Une stratégie de combat
Pour Patrice Cambérou, procureur général de la cour d’appel de Fort-de-France, la première arme, c'est d'être soudés.
On met en place actuellement au niveau national, international et nous, en interrégional, une véritable stratégie de lutte, de combat. J'ai utilisé le mot de guerre. Ça n'est pas un faible mot. Il nous faut des armes pour lutter et nous commençons à les avoir. La première arme, c'est d'être soudés, d'être unis. C'était déjà le cas. C'est encore plus le cas quand on se réunit de cette façon-là une à deux fois par an. Après, il y a un bureau de liaison entre les procureurs qui continue ce travail de cohésion, de coordination, qui est tout à fait dans l'esprit de la loi qui vient de passer le 13 juin dernier. Coordination nationale avec un parquet national qui va donner le tempo. Et ensuite des cosaisines et une coordination en interrégion comme nous le faisons actuellement.
L’importance du renseignement
Éric Morel, procureur général près la cour d'appel de Basse-Terre, insiste sur l’importance du renseignement et les changements qui vont être opérés.
La team justice travaille de manière coordonnée avec la team police sur l'ensemble de l'arc Antilles-Guyane.
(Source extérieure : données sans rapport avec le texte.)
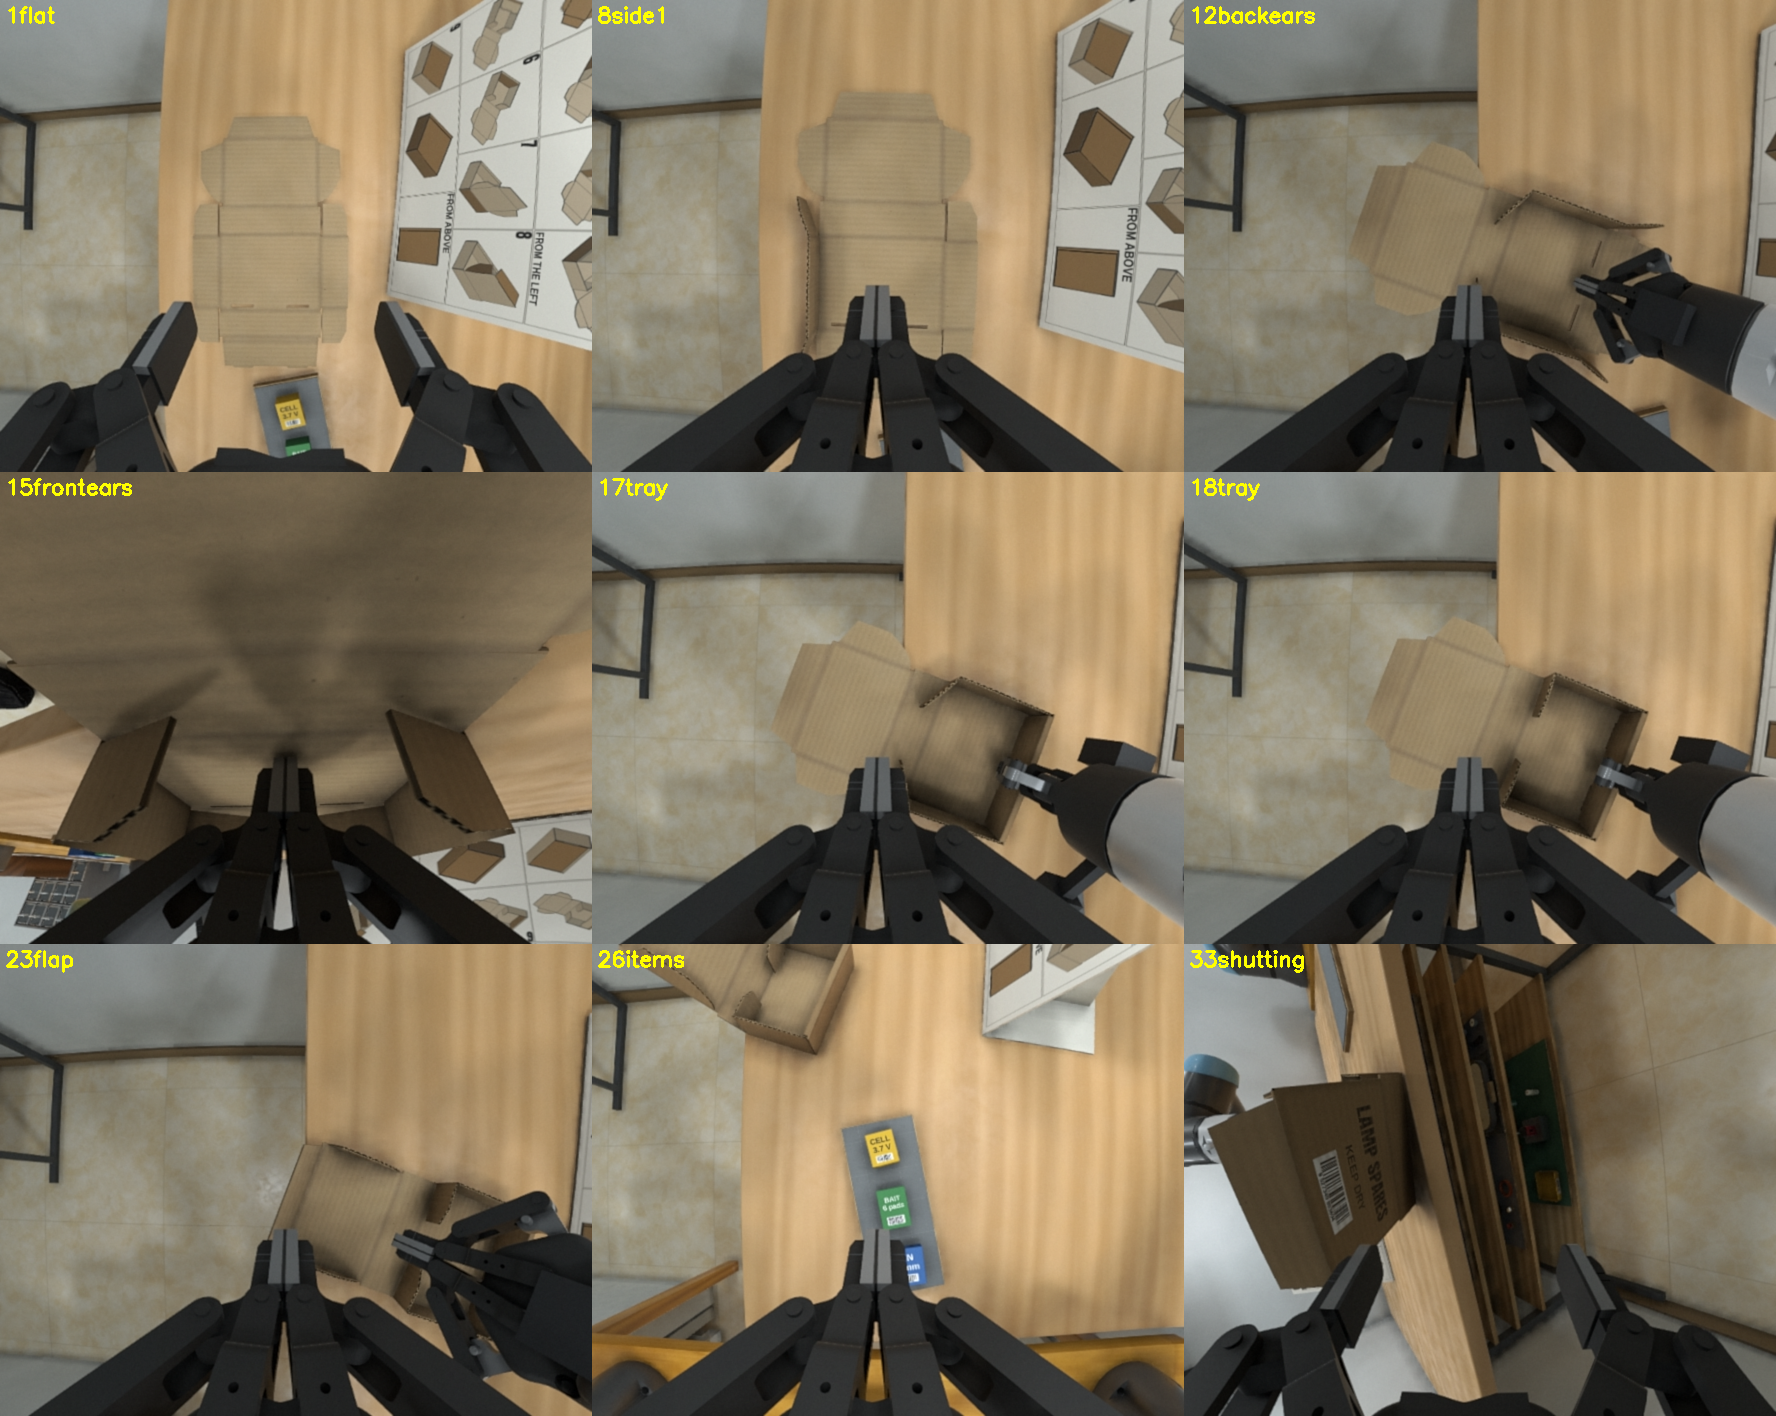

Le changement, c'est d'abord le renseignement. Jusqu'à présent, nous étions axés sur le renseignement recueilli par les policiers, les gendarmes et les douaniers. L'idée maintenant, c'est aussi de travailler sur l'analyse du renseignement judiciaire, notamment de ce qui est recueilli par les juges d'instruction dans le cadre de leurs informations, pour pouvoir être mieux éclairés. En clair, il y aura une tour de contrôle qui est Fort-de-France avec la juridiction interrégionale spécialisée. A charge pour nous d'alimenter cette tour de contrôle en renseignements venant de la Guadeloupe, mais aussi à charge pour cette tour de contrôle martiniquaise de nous renvoyer du renseignement pour que nous soyons informés des évolutions, par exemple qu'un individu qui a été repéré en France hexagonale, en Guyane, en Colombie… alors qu’il agit aussi en Guadeloupe ou en lien avec des Guadeloupéens. Et c'est ce renseignement qui va nous permettre de travailler mieux. Ça, c'est un premier axe. Le deuxième axe, bien entendu, il est opérationnel, c'est-à-dire d'agir ensemble avec des moyens concertés. Des radars vont arriver pour contrôler le canal des Saintes et les côtes de Marie-Galante. Il y aura plus tard un drone maritime aussi sur les côtes de la Guadeloupe. Donc tout ça nous permettra de donner plus de sécurité à la population guadeloupéenne.